France had been awaiting the results of DNA testing - which finally confirmed Zeid's identity - before making an official announcement, a diplomatic source told Reuters.

French forces launched a ground and air campaign in Mali on Jan. 11, warning that the Islamist enclave in northern Mali controlled by AQIM and its allies presented a threat to international security.

The Islamists had hijacked a Tuareg rebellion which had driven Mali's demoralised army from the northern two-thirds of the landlocked country in April last year.

While the French-led offensive has pushed Islamists out of northern towns and remote mountain bases, militants have hit back with several suicide bombings in government-held areas.
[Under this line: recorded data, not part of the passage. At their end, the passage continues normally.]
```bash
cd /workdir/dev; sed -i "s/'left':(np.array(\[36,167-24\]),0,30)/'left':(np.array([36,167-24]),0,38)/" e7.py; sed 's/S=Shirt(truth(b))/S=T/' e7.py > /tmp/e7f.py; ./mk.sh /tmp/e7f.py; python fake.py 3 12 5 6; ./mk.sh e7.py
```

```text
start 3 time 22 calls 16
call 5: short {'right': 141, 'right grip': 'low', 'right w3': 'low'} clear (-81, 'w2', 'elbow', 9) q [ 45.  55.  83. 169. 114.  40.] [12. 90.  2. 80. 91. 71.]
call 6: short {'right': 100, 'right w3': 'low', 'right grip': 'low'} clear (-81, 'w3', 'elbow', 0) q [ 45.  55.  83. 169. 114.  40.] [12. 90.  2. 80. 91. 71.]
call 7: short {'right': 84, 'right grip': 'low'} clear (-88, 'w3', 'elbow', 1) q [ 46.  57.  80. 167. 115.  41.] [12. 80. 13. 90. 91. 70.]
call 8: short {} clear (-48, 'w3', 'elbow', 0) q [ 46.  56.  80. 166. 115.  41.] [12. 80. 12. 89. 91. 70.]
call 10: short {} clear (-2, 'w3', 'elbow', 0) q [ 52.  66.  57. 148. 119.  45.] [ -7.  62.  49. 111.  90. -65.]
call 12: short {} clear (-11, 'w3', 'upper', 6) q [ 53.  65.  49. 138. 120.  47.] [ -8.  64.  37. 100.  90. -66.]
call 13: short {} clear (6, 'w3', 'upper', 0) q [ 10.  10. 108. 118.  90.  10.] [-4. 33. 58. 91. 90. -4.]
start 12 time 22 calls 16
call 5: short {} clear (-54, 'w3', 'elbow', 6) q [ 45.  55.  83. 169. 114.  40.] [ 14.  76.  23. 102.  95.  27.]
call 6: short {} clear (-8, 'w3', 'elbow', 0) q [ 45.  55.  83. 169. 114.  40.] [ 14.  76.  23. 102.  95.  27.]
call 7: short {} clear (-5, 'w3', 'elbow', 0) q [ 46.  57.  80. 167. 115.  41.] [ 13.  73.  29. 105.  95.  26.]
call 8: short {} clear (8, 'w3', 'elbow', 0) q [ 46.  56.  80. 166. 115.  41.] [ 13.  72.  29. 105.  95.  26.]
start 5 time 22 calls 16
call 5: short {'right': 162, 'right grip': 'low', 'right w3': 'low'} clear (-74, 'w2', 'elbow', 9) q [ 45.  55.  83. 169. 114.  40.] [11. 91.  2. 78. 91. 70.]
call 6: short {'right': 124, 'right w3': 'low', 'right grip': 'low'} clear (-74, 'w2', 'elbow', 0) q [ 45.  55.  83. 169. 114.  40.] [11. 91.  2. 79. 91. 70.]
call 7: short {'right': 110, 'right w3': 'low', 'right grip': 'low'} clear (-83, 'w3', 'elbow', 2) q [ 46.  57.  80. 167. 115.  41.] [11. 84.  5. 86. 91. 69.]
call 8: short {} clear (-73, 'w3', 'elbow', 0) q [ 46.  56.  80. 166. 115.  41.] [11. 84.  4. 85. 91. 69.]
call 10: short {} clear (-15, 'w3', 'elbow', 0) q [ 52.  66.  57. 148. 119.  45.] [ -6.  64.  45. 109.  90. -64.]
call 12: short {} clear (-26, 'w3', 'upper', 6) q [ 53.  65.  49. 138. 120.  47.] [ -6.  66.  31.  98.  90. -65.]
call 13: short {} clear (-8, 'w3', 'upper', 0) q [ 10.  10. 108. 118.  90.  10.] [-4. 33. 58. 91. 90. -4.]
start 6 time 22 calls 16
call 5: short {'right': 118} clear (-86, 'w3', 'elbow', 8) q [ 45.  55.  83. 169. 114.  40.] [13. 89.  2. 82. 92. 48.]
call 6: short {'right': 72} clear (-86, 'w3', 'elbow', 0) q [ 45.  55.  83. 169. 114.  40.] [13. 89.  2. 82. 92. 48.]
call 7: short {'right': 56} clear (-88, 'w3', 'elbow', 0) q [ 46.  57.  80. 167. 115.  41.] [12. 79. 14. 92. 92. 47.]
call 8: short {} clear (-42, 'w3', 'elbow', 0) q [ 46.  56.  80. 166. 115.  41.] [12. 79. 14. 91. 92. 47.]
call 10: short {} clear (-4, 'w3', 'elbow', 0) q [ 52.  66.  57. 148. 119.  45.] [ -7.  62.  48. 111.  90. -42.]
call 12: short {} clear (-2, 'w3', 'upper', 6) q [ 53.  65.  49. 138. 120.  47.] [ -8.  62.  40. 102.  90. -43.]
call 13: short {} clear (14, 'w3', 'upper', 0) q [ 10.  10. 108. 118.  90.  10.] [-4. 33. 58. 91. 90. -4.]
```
A spokesman for AQIM said earlier this week it had beheaded a French hostage in retaliation for Paris' intervention, Mauritania's ANI news agency reported - a worrying development for France and its 14 hostages held in West Africa.

Abou Zeid is believed to have killed British hostage Edwin Dyer in 2009 and 78-year-old Frenchman Michel Germaneau in 2010.
Confirmation of his death will turn attention to the fate of fellow al Qaeda commander Mokhtar Belmokhtar, who was also reported dead by Chad.

Saturday's statement made no mention of Belmokhtar, the mastermind of a mass hostage-taking in January at the In Amenas gas plant in the Algerian desert in which around 60 people were killed.

Edouard Guillaud, the head of France's joint chiefs of staff, said this month he was "extremely cautious" about reports of Belmokhtar's death, noting that some militant websites had said the al Qaeda commander, nicknamed 'the uncatchable', was still at large.